Plötzlich zieht er los, geht auf das Mädchen zu. Der Raum schwitzt. Die Mauern reden irre. Er schubst die Leute. Sein Herz schlägt bis zum Hals, heult auf – wie etwas, das man gerne zum Schweigen bringen würde. Er durchbricht eine Hecke aus Tänzern, kommt ganz in ihrer Nähe an. Und hier ist sie, die Blume, anwesend, sowas von anwesend, mit zwei Freunden, die spontan einen Meter zur Seite treten, um die Verheißene herum die Spitzen eines Dreizacks bildend (instinktiv wohl, um eine der ihren vor einer konfusen und stummen Bedrohung zu schützen). Er wagt sich etwas weiter vor, beige unter all den Schatten. Den Blick auf die Füße der jungen Frau gerichtet sieht er die weißen Pumps, zittert. Er hebt den Kopf. Sie erkennt ihn (seit einer Stunde sieht sie doch nur ihn). Und du, sag mir, dass du mich liebst / auch wenn das eine Lüge ist / und wir keine Chance haben . Seine Fingerchen suchen ihre Hand, zum Tanzen. Das Leben ist so traurig / sag mir, dass du mich liebst / alle Tage gleichen sich / ich brauche ein bisschen Romantik . Aber das Mädchen mit dem Blumennamen fährt zusammen beim Hautkontakt, bedeutet ihm vorsichtig ein Nein mit dem Kopf, taktvoll / trostlos / ängstlich, dreht ihm den Rücken zu und nimmt ihr Gespräch wieder auf.
… als wäre er in einer sentimentalen Schachpartie mit dem ersten Zug matt gesetzt worden, ein Stück, das vielleicht im Keller des »14« hätte gespielt werden können, auf der winzigen Bühne des Theaters Symposium, bevor es aus Sicherheitsgründen geschlossen wurde.
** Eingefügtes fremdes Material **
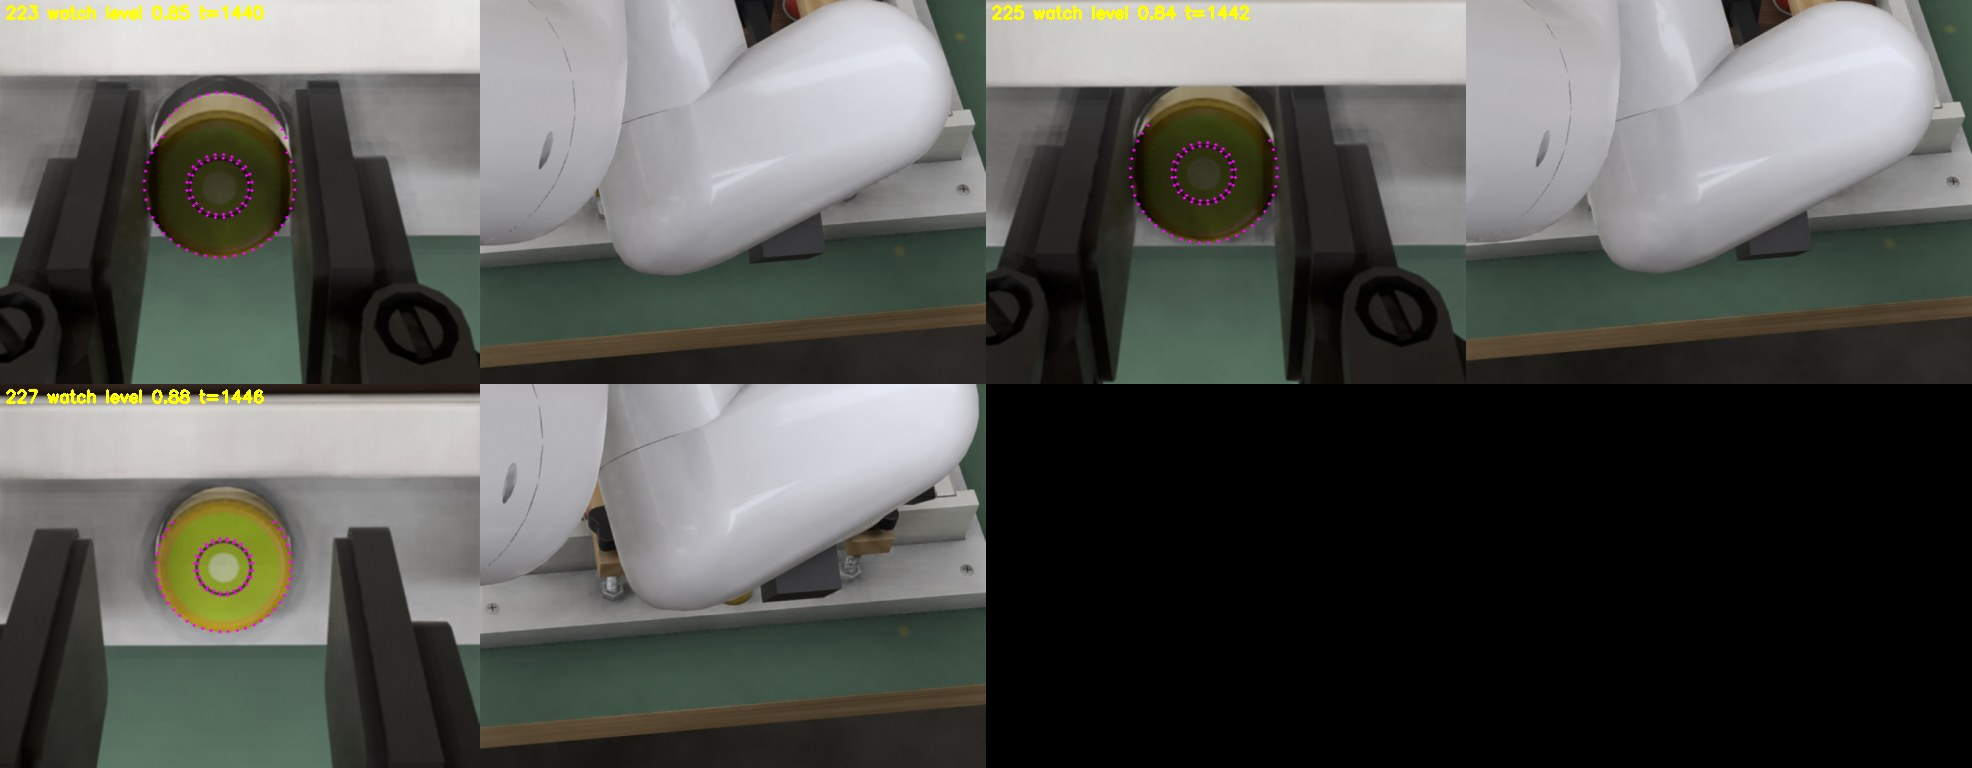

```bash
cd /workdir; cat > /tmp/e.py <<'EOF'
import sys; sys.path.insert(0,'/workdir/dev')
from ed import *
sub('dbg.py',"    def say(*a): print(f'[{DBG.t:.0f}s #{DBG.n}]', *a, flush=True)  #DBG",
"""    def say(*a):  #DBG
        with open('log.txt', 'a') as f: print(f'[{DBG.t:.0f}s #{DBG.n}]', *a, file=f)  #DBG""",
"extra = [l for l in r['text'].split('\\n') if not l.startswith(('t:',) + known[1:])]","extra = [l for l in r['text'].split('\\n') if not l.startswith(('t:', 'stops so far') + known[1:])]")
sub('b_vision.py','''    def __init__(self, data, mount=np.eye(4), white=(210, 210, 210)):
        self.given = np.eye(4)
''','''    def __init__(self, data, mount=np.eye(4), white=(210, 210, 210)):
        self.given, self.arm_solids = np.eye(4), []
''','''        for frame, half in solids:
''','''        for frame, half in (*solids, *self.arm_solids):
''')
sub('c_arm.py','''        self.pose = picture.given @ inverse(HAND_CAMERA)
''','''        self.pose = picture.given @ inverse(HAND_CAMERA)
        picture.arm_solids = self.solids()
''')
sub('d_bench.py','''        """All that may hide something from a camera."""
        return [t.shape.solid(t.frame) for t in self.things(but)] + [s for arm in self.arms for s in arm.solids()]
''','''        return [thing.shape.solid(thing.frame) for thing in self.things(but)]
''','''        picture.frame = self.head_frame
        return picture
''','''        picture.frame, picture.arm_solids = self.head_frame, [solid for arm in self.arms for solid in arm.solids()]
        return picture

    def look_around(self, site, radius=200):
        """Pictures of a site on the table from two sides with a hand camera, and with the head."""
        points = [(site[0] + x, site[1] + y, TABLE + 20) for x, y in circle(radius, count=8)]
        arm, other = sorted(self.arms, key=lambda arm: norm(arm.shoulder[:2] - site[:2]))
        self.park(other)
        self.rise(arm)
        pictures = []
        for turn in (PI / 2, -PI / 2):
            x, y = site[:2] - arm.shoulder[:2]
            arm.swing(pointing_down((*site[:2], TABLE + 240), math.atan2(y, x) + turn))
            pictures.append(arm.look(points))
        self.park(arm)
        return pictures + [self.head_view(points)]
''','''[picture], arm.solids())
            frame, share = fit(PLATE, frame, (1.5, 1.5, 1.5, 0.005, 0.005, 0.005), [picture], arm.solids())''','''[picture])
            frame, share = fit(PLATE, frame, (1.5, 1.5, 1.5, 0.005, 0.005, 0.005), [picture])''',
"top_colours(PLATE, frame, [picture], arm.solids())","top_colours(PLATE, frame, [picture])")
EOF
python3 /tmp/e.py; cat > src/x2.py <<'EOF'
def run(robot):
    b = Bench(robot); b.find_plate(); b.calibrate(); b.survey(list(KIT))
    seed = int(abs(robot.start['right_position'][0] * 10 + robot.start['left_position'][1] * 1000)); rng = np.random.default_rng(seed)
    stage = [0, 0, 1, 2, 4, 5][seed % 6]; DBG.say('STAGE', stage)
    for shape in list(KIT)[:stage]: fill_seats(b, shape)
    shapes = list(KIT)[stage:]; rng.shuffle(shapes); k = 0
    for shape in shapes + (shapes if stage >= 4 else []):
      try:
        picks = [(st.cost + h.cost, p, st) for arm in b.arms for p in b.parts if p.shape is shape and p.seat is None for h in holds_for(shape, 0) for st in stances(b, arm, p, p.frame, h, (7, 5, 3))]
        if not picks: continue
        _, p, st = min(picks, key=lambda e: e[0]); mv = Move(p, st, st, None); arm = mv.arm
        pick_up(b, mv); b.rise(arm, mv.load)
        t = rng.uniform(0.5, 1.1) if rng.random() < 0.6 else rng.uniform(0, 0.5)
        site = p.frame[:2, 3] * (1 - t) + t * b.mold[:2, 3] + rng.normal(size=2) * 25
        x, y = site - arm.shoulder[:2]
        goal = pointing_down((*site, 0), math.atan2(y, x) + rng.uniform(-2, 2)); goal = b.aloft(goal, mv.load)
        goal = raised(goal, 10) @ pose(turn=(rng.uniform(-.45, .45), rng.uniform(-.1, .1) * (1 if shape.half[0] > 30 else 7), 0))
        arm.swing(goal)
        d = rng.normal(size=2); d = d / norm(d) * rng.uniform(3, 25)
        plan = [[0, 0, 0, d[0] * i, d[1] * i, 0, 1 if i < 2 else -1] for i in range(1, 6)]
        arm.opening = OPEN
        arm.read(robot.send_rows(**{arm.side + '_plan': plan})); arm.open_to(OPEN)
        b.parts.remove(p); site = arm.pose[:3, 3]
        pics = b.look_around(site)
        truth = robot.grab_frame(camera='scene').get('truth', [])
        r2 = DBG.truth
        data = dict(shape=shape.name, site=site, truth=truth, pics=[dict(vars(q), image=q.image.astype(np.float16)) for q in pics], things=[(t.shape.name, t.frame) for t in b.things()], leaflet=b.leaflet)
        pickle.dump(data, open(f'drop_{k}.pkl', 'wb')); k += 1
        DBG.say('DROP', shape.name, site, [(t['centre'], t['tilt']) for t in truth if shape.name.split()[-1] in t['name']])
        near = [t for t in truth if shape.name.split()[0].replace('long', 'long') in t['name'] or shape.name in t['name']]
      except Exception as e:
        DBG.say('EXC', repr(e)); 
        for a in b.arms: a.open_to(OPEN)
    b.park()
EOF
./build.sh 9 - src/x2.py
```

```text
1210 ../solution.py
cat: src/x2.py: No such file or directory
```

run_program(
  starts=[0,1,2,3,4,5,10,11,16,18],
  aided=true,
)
Die Meinungen gehen übrigens auseinander, wann das Theater gegründet wurde, vermutlich Mitte der 90er Jahre. Wie auch immer, möglich gemacht hatte es die ehemalige Sekretärin der Union der Juden für Widerstand und Zusammenarbeit – eine Polin, wie es scheint – die immer bereit war, den Genossen aus dem Osten auf die Sprünge zu helfen, wenn sie in Schwierigkeiten waren. Tatsächlich und traurigerweise ist der Ort heute eine Art Squat und Bar für Illegale, ein Resultat übermäßigen Vertrauens den Russen gegenüber …
Er schaut zu, wie sie den Saal durchquert und sich an der Tür zum Salon in Sicherheit bringt, genau dort, wo er selbst sich zu Beginn aufgestellt hatte. Sie haben nur die Positionen gewechselt. Er himmelt sie wieder an, aber nur ihren Rücken, weil sie ihn aus ihrem Sichtfeld verbannt hat, sie schwingt jetzt das Tanzbein. Er hat versagt. Dreht den Kopf weg. Lehnt sich aus dem Fenster, Luft schnappen, schaut hinunter in die rue de Paradis, feucht / schweigend / vollgestellt mit schlafenden Autos.
… völlig verloren in Paris, die jungen Slawen; bieten ihren Besuchern torkelnd Wodka an, gehen mal eben zum Spätkauf um die Ecke, den Biervorrat auffüllen. Manchmal geht das in Ordnung, manchmal nicht. Der Schuppen ist in grausigem Zustand, die Küche ein Drecksstall, das totale Spektakel. Begegnung mit dem Künstler wahrscheinlich, dem Poeten, selbstverständlich Dissident, der das Pseudo-Theater hier lenkt. Er singt / komponiert / bildhauert / malt / schreibt, ist in Moskau bestens bekannt. Alexeï Khvostenko heißt er, genannt Khvost – russisch für »Schwanz«. Im Moskauer Untergrund ist er ein Star: einige halten ihn für einen russischen Rock-Pionier, für so einen wie die großen, rebellischen Schriftsteller seiner Generation. Die Frauen umschwirren ihn wie Motten, er hat die Psychiatrische Anstalt von innen kennengelernt, wegen »Schmarotzertums«, musste nach Paris emigrieren und gibt seither den Künstler im Land des Poeten-Frühlings. Khvost ist ein Riese, vollständig in schwarzes Leder gehüllt und muss so um die 60 Kilo wiegen – Wodka und Dope. Er starb 2004, nicht an einer Überdosis im Keller des »14« sondern in einem Moskauer Krankenhaus an Lungenentzündung, nachdem das Putin-Regime seine Rückkehr genehmigt hatte. Die jungen Russen kennen seine Gedichte und seine Lieder auswendig, ein paar galten zu Breschnews Zeiten als ziemlich subversiv: Der Arbeiter hat nur zu arbeiten / genau wie derjenige, der kein Arbeiter ist / Soll doch der, der arbeiten will, arbeiten / Ich jedenfalls will nicht arbeiten.